THR: Reality TV’s Overburdened, and Underrepresented, Workforce

Labor News, Industry News

Reprinted from The Hollywood Reporter by Toni-Ann Lagana on January 21, 2021.

“It’s 5 a.m., and my whole body is shaking,” writes Toni-Ann Lagana in The Hollywood Reporter. “Not because I’m cold or having a caffeine or drug withdrawal, but because I have been up for 18 hours straight, six days a week, for the past three months, working on an unscripted TV show. I am not a ‘veteran producer’ yet, but with a decade of experience under my belt on projects for major networks and streamers, I’ve seen enough to know that behind the scenes, the postproduction world in unscripted TV has changed.

“Story producers, most of whom are freelancers, are traditionally leaned on in reality formats to go through hours of footage and create a rough ‘string out,’ a sequence of clips strung together in the order that an editor will later cut. But that job description has become a ‘frankenbite’ — a term for editing sound bites together to create a different sentence or meaning — of what it was versus what it actually is today.
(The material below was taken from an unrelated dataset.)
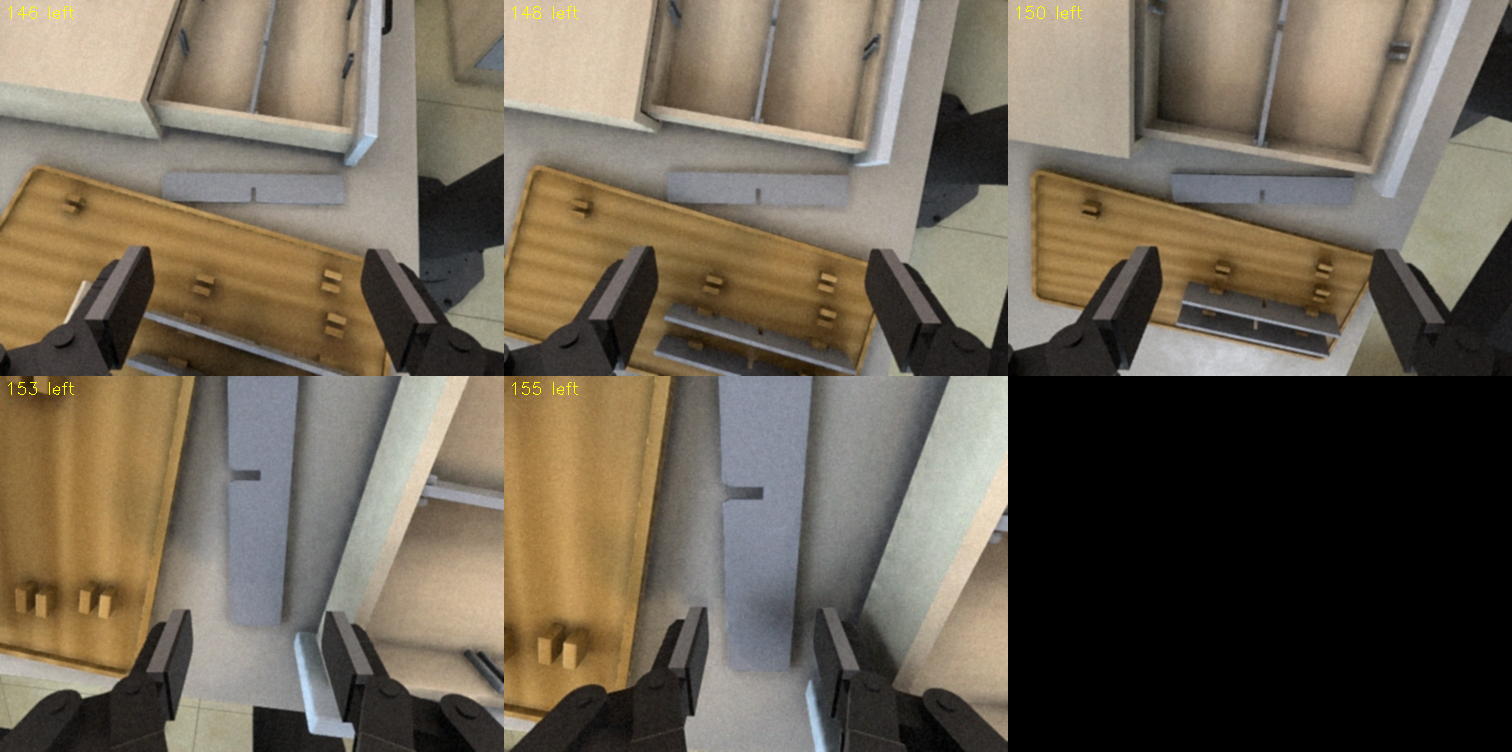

And, unlike editors, story producers do not have a union to turn to for help setting guidelines for workplaces that are rapidly changing because of tech advances and remote setups during the pandemic.

“Today, the expectation isn’t just for the story producers to create bins of select footage or rough string outs — it is to produce a perfectly crafted sequence (one that is missing only music and effects) to be handed to the editor in between creative meetings and writing up beat sheets, interviewing celebrities and contestants for story ideas, or tracking down the person who owns the rights to some childhood photo, because not every show is staffed to delegate those jobs. Therefore, story producers are spread thin (even with associate producers by their side) and left spending less time thinking ahead about overall stories and more time trying to cobble sound bites together quickly on an Avid editing setup. In my experience, as quickly as the field producers have to shoot, the post team has to finish editing in even half the time to get it on-air. …

THR 1/21

About Jeffrey Burman 861 Articles
Jeff Burman served on the Guild’s Board of Directors from 1992 to 2019. He is now retired. He can be reached at jeffrey.s.burman.57@gmail.com.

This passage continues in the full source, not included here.